Por Laura Pérez (*)
Tendría unos 7 años cuando lo observamos durmiendo en los bancos de la Plaza San Martín. Su desprotección nos conmovió profundamente. Era un niño muy pequeño que aparentaba tener menos edad, de acuerdo a las condiciones infrahumanas en las que vivía.
Sus progenitores nunca lo cuidaron; por lo tanto, no fue bien alimentado pese a que en Acción Social del Hospital “Fermín Salaberry” se le daba la leche en polvo y la ayuda alimentaria. Por eso él siempre regresaba allí, desnutrido, lleno de piojos y con erupciones cutáneas. La trabajadora social de aquel tiempo S.O., recuerda que nunca vio a su madre levantarlo en brazos o limpiándole los mocos; más bien lo arrastraba de un brazo como si fuera una bolsa.
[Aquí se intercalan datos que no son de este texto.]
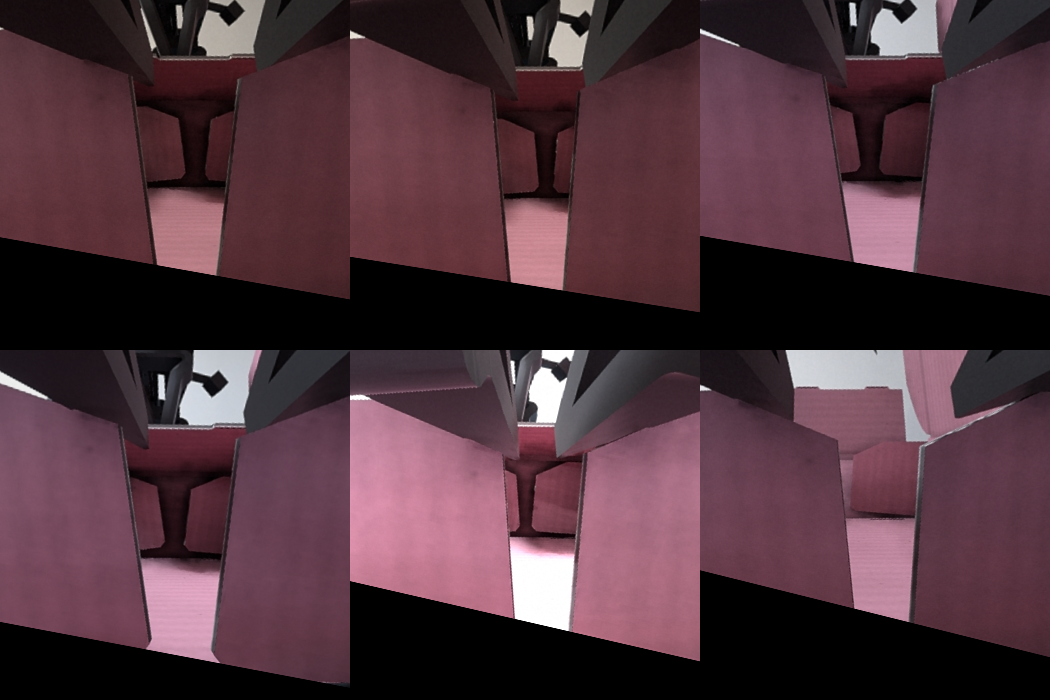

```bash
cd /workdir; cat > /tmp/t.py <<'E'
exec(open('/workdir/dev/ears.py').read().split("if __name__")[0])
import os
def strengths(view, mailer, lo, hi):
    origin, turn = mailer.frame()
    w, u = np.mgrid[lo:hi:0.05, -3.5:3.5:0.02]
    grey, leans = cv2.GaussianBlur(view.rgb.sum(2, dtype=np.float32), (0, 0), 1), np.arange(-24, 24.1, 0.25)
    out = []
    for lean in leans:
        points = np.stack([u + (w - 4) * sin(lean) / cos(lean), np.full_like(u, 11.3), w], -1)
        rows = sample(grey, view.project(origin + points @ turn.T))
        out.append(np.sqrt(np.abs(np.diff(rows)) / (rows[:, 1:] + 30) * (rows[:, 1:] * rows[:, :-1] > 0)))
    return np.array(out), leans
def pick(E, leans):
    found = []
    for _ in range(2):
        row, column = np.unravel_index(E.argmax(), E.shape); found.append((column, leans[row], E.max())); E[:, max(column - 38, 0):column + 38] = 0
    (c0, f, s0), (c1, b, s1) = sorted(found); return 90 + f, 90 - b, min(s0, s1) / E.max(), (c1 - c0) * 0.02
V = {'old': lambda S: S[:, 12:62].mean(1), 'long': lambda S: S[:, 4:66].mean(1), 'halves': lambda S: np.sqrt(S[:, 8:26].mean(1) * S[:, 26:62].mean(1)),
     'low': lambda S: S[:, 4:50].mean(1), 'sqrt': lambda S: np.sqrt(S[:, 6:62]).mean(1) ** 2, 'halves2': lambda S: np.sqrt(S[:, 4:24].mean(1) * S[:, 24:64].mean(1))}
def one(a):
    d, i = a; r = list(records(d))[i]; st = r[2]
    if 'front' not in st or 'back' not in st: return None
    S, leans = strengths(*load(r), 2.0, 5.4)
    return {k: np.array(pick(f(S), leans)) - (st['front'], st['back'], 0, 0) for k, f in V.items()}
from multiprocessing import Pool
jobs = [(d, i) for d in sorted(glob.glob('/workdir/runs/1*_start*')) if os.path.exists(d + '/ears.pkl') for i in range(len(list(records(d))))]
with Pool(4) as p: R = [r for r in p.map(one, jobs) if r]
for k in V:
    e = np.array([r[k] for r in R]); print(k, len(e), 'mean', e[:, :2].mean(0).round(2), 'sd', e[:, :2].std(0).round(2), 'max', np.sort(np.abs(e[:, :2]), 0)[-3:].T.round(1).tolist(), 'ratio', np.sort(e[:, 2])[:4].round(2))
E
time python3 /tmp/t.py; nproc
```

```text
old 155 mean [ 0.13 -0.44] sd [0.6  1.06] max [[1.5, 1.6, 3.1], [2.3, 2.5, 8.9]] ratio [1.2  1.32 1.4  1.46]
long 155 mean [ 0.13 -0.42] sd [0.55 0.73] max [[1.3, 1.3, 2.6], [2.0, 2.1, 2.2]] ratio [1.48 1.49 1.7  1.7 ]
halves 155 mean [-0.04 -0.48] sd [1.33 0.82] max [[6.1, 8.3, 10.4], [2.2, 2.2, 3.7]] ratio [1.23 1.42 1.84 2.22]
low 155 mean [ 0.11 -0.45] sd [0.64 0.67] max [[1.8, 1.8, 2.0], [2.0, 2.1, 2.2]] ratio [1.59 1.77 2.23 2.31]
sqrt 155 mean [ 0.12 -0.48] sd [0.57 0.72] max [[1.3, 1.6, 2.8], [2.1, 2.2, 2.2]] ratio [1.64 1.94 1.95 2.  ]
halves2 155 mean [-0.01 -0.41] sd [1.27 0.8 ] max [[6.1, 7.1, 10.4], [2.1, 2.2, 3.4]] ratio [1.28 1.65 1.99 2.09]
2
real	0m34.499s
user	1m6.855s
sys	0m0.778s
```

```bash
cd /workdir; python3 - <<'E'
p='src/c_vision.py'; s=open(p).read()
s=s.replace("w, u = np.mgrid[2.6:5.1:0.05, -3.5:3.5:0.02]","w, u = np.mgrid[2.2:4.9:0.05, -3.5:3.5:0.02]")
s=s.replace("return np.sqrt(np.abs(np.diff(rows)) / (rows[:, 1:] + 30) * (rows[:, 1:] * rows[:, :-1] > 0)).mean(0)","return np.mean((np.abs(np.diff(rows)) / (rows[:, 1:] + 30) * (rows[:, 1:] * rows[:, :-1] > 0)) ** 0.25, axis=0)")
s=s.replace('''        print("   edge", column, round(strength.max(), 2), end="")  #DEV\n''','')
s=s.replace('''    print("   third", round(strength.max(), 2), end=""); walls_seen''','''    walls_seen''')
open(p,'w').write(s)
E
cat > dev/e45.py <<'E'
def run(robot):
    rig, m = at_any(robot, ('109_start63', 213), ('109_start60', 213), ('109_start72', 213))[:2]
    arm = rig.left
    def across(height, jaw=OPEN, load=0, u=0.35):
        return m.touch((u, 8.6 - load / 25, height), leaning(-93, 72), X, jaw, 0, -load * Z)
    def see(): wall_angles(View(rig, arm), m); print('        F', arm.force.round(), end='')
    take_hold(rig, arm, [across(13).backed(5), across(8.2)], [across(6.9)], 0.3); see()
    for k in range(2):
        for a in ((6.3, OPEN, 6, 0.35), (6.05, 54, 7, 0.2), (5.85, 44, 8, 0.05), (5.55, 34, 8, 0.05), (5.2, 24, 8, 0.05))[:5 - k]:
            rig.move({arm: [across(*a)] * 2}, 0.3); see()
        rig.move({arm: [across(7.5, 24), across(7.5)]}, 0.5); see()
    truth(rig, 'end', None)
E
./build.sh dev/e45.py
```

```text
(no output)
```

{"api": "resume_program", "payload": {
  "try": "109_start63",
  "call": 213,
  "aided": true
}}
Por eso, cuando pudo hacerlo y escapando de tanta hostilidad, empezó a frecuentar la Plaza a la que sentiría como su hogar. Pese a que algunas veces asistió a DINAD, nunca pudo aprender a leer ni a escribir. Aunque no pudimos conocer su diagnóstico, teniendo en cuenta la falta de nutrientes desde sus primeros meses de vida, su cerebro no se desarrolló normalmente y tal vez por eso presentaría ese retraso madurativo.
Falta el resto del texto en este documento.